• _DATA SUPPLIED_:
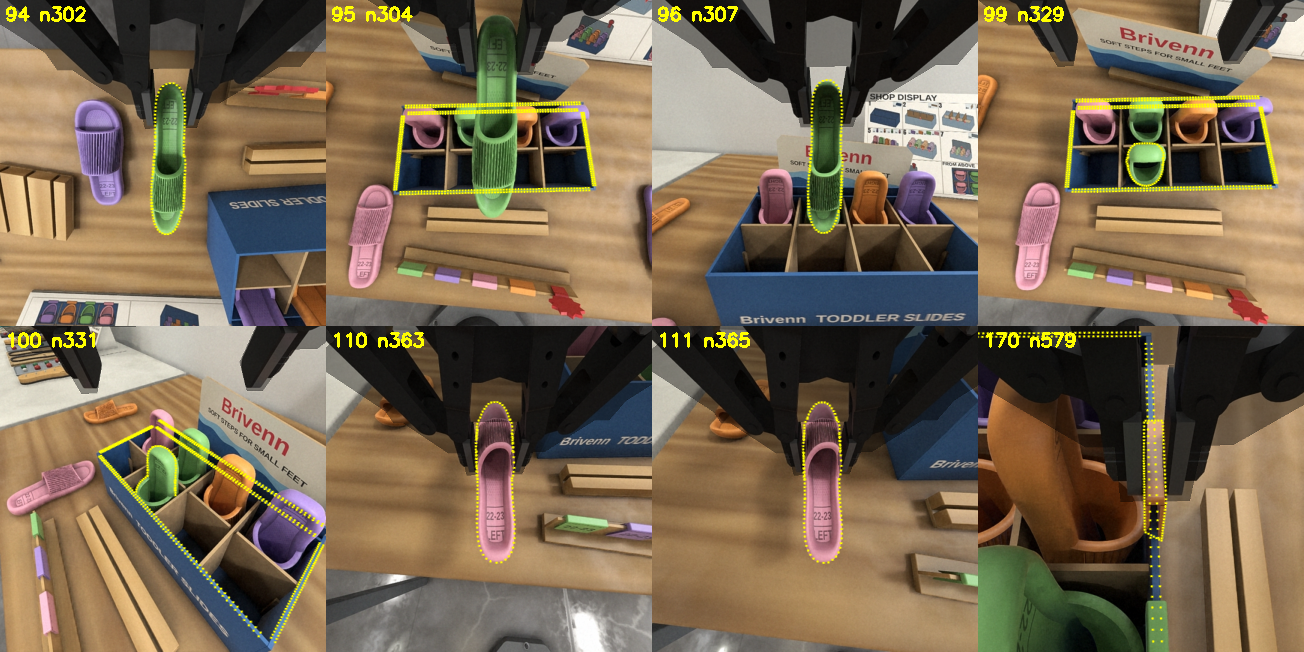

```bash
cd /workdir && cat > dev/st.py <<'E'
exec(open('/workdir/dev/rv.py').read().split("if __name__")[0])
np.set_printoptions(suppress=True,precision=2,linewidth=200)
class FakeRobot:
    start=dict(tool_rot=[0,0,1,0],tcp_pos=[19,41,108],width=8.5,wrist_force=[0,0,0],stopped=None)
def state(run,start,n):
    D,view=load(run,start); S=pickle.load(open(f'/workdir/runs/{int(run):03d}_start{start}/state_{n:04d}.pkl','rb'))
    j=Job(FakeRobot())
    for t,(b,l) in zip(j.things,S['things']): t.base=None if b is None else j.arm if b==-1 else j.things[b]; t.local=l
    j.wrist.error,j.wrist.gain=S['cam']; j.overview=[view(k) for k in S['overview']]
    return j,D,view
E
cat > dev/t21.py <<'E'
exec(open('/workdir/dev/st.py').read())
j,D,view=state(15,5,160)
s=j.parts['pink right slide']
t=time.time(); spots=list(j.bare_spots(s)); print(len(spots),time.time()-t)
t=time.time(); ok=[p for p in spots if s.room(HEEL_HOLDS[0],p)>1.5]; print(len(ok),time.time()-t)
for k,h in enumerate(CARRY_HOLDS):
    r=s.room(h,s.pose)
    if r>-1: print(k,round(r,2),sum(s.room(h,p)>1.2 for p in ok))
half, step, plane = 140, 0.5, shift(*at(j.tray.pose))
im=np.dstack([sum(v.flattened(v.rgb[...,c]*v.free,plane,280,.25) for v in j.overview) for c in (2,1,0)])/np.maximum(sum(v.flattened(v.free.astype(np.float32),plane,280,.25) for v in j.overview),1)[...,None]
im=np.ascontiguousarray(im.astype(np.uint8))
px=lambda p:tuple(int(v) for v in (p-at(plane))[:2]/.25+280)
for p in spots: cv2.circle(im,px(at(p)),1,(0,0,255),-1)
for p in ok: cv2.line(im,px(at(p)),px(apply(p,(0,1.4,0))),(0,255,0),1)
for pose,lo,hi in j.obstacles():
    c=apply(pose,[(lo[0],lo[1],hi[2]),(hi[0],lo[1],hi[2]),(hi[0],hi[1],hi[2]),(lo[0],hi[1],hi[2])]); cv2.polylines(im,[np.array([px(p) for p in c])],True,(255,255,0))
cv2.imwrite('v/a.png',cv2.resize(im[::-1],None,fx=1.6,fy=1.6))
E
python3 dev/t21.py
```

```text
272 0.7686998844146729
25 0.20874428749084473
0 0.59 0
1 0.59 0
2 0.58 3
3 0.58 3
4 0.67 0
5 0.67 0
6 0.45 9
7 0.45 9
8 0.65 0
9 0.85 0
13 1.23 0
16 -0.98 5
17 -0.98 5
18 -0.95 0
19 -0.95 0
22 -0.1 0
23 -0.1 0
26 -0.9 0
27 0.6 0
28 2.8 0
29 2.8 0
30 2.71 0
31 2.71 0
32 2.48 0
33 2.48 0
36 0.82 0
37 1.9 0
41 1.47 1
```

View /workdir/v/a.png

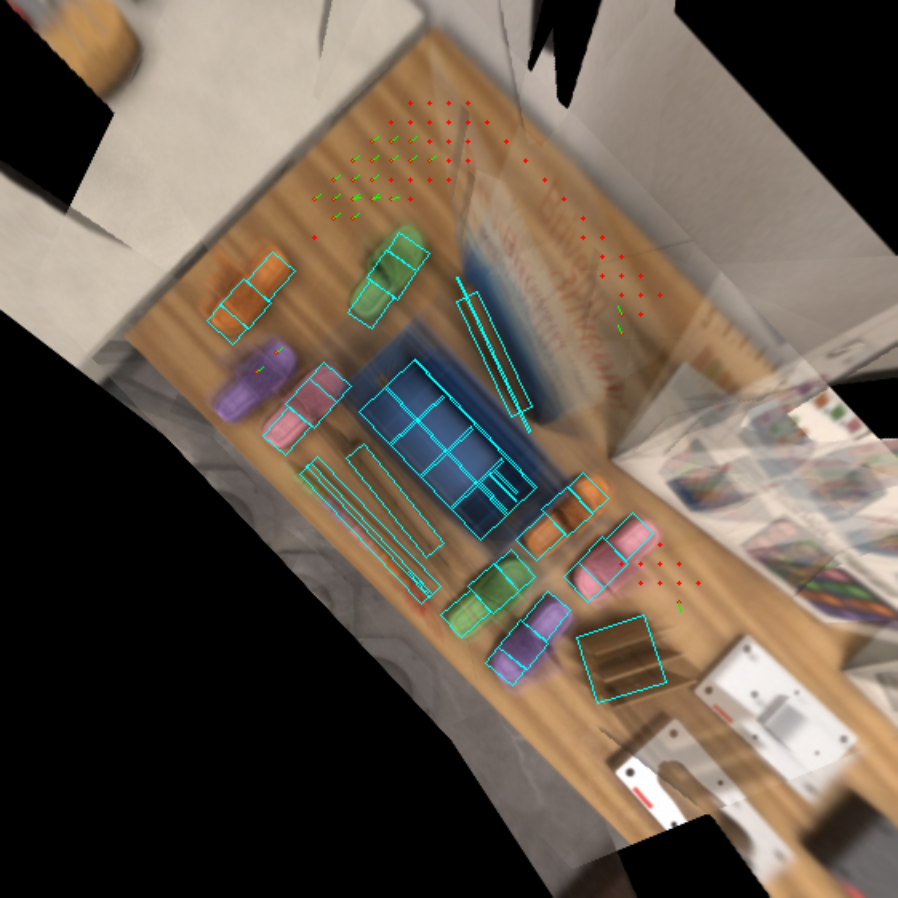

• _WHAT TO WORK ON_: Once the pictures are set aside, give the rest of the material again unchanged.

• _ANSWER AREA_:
```bash
cd /workdir && cat > dev/st.py <<'E'
exec(open('/workdir/dev/rv.py').read().split("if __name__")[0])
np.set_printoptions(suppress=True,precision=2,linewidth=200)
class FakeRobot:
    start=dict(tool_rot=[0,0,1,0],tcp_pos=[19,41,108],width=8.5,wrist_force=[0,0,0],stopped=None)
def state(run,start,n):
    D,view=load(run,start); S=pickle.load(open(f'/workdir/runs/{int(run):03d}_start{start}/state_{n:04d}.pkl','rb'))
    j=Job(FakeRobot())
    for t,(b,l) in zip(j.things,S['things']): t.base=None if b is None else j.arm if b==-1 else j.things[b]; t.local=l
    j.wrist.error,j.wrist.gain=S['cam']; j.overview=[view(k) for k in S['overview']]
    return j,D,view
E
cat > dev/t21.py <<'E'
exec(open('/workdir/dev/st.py').read())
j,D,view=state(15,5,160)
s=j.parts['pink right slide']
t=time.time(); spots=list(j.bare_spots(s)); print(len(spots),time.time()-t)
t=time.time(); ok=[p for p in spots if s.room(HEEL_HOLDS[0],p)>1.5]; print(len(ok),time.time()-t)
for k,h in enumerate(CARRY_HOLDS):
    r=s.room(h,s.pose)
    if r>-1: print(k,round(r,2),sum(s.room(h,p)>1.2 for p in ok))
half, step, plane = 140, 0.5, shift(*at(j.tray.pose))
im=np.dstack([sum(v.flattened(v.rgb[...,c]*v.free,plane,280,.25) for v in j.overview) for c in (2,1,0)])/np.maximum(sum(v.flattened(v.free.astype(np.float32),plane,280,.25) for v in j.overview),1)[...,None]
im=np.ascontiguousarray(im.astype(np.uint8))
px=lambda p:tuple(int(v) for v in (p-at(plane))[:2]/.25+280)
for p in spots: cv2.circle(im,px(at(p)),1,(0,0,255),-1)
for p in ok: cv2.line(im,px(at(p)),px(apply(p,(0,1.4,0))),(0,255,0),1)
for pose,lo,hi in j.obstacles():
    c=apply(pose,[(lo[0],lo[1],hi[2]),(hi[0],lo[1],hi[2]),(hi[0],hi[1],hi[2]),(lo[0],hi[1],hi[2])]); cv2.polylines(im,[np.array([px(p) for p in c])],True,(255,255,0))
cv2.imwrite('v/a.png',cv2.resize(im[::-1],None,fx=1.6,fy=1.6))
E
python3 dev/t21.py
```

```text
272 0.7686998844146729
25 0.20874428749084473
0 0.59 0
1 0.59 0
2 0.58 3
3 0.58 3
4 0.67 0
5 0.67 0
6 0.45 9
7 0.45 9
8 0.65 0
9 0.85 0
13 1.23 0
16 -0.98 5
17 -0.98 5
18 -0.95 0
19 -0.95 0
22 -0.1 0
23 -0.1 0
26 -0.9 0
27 0.6 0
28 2.8 0
29 2.8 0
30 2.71 0
31 2.71 0
32 2.48 0
33 2.48 0
36 0.82 0
37 1.9 0
41 1.47 1
```

View /workdir/v/a.png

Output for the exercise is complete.